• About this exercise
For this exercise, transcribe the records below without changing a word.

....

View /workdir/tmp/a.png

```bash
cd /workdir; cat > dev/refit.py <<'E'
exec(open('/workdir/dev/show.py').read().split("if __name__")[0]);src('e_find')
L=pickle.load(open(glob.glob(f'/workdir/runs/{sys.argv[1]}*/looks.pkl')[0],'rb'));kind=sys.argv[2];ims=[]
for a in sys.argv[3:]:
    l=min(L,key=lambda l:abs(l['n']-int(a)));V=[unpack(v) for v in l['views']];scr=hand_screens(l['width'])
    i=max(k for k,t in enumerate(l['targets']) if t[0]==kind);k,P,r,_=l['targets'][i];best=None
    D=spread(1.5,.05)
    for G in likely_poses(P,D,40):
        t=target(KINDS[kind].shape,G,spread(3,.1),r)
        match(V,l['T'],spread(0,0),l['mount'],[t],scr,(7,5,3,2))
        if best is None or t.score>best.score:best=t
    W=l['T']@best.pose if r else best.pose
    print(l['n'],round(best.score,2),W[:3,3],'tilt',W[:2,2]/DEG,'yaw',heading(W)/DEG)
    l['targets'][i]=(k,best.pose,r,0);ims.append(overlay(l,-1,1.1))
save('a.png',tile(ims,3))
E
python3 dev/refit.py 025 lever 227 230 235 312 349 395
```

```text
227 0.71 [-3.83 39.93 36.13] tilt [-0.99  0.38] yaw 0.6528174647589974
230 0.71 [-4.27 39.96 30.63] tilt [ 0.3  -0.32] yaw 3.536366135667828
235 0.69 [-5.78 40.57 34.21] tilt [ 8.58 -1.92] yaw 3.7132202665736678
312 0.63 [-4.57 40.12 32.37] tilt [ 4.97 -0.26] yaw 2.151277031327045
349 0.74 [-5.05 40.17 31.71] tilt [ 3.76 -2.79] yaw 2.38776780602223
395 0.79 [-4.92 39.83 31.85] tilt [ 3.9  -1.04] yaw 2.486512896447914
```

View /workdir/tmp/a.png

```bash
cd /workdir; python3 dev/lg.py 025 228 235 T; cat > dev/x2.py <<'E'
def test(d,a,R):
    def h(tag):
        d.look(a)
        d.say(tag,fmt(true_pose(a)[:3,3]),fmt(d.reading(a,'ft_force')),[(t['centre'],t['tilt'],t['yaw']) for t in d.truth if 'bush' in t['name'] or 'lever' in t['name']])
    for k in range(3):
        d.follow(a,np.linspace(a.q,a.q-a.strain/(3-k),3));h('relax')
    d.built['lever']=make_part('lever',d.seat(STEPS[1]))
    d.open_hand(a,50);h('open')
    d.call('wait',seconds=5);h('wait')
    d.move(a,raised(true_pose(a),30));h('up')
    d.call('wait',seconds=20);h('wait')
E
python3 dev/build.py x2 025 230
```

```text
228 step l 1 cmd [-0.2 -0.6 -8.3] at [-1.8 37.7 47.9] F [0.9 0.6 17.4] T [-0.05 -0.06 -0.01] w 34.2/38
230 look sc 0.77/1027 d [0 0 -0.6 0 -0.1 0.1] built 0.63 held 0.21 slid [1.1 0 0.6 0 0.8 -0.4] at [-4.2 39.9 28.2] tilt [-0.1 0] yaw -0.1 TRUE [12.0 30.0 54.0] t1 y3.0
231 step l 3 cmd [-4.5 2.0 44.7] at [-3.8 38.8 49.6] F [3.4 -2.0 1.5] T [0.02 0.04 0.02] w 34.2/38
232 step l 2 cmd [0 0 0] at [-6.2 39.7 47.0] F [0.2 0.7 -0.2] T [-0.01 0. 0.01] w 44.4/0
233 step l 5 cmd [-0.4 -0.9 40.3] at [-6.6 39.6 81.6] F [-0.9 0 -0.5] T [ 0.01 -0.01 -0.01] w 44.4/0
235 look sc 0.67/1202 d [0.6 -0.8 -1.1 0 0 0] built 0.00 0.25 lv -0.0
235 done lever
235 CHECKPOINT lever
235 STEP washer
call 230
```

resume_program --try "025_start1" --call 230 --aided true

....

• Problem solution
View /workdir/tmp/a.png

```bash
cd /workdir; cat > dev/refit.py <<'E'
exec(open('/workdir/dev/show.py').read().split("if __name__")[0]);src('e_find')
L=pickle.load(open(glob.glob(f'/workdir/runs/{sys.argv[1]}*/looks.pkl')[0],'rb'));kind=sys.argv[2];ims=[]
for a in sys.argv[3:]:
    l=min(L,key=lambda l:abs(l['n']-int(a)));V=[unpack(v) for v in l['views']];scr=hand_screens(l['width'])
    i=max(k for k,t in enumerate(l['targets']) if t[0]==kind);k,P,r,_=l['targets'][i];best=None
    D=spread(1.5,.05)
    for G in likely_poses(P,D,40):
        t=target(KINDS[kind].shape,G,spread(3,.1),r)
        match(V,l['T'],spread(0,0),l['mount'],[t],scr,(7,5,3,2))
        if best is None or t.score>best.score:best=t
    W=l['T']@best.pose if r else best.pose
    print(l['n'],round(best.score,2),W[:3,3],'tilt',W[:2,2]/DEG,'yaw',heading(W)/DEG)
    l['targets'][i]=(k,best.pose,r,0);ims.append(overlay(l,-1,1.1))
save('a.png',tile(ims,3))
E
python3 dev/refit.py 025 lever 227 230 235 312 349 395
```

```text
227 0.71 [-3.83 39.93 36.13] tilt [-0.99  0.38] yaw 0.6528174647589974
230 0.71 [-4.27 39.96 30.63] tilt [ 0.3  -0.32] yaw 3.536366135667828
235 0.69 [-5.78 40.57 34.21] tilt [ 8.58 -1.92] yaw 3.7132202665736678
312 0.63 [-4.57 40.12 32.37] tilt [ 4.97 -0.26] yaw 2.151277031327045
349 0.74 [-5.05 40.17 31.71] tilt [ 3.76 -2.79] yaw 2.38776780602223
395 0.79 [-4.92 39.83 31.85] tilt [ 3.9  -1.04] yaw 2.486512896447914
```

View /workdir/tmp/a.png

```bash
cd /workdir; python3 dev/lg.py 025 228 235 T; cat > dev/x2.py <<'E'
def test(d,a,R):
    def h(tag):
        d.look(a)
        d.say(tag,fmt(true_pose(a)[:3,3]),fmt(d.reading(a,'ft_force')),[(t['centre'],t['tilt'],t['yaw']) for t in d.truth if 'bush' in t['name'] or 'lever' in t['name']])
    for k in range(3):
        d.follow(a,np.linspace(a.q,a.q-a.strain/(3-k),3));h('relax')
    d.built['lever']=make_part('lever',d.seat(STEPS[1]))
    d.open_hand(a,50);h('open')
    d.call('wait',seconds=5);h('wait')
    d.move(a,raised(true_pose(a),30));h('up')
    d.call('wait',seconds=20);h('wait')
E
python3 dev/build.py x2 025 230
```

```text
228 step l 1 cmd [-0.2 -0.6 -8.3] at [-1.8 37.7 47.9] F [0.9 0.6 17.4] T [-0.05 -0.06 -0.01] w 34.2/38
230 look sc 0.77/1027 d [0 0 -0.6 0 -0.1 0.1] built 0.63 held 0.21 slid [1.1 0 0.6 0 0.8 -0.4] at [-4.2 39.9 28.2] tilt [-0.1 0] yaw -0.1 TRUE [12.0 30.0 54.0] t1 y3.0
231 step l 3 cmd [-4.5 2.0 44.7] at [-3.8 38.8 49.6] F [3.4 -2.0 1.5] T [0.02 0.04 0.02] w 34.2/38
232 step l 2 cmd [0 0 0] at [-6.2 39.7 47.0] F [0.2 0.7 -0.2] T [-0.01 0. 0.01] w 44.4/0
233 step l 5 cmd [-0.4 -0.9 40.3] at [-6.6 39.6 81.6] F [-0.9 0 -0.5] T [ 0.01 -0.01 -0.01] w 44.4/0
235 look sc 0.67/1202 d [0.6 -0.8 -1.1 0 0 0] built 0.00 0.25 lv -0.0
235 done lever
235 CHECKPOINT lever
235 STEP washer
call 230
```

resume_program --try "025_start1" --call 230 --aided true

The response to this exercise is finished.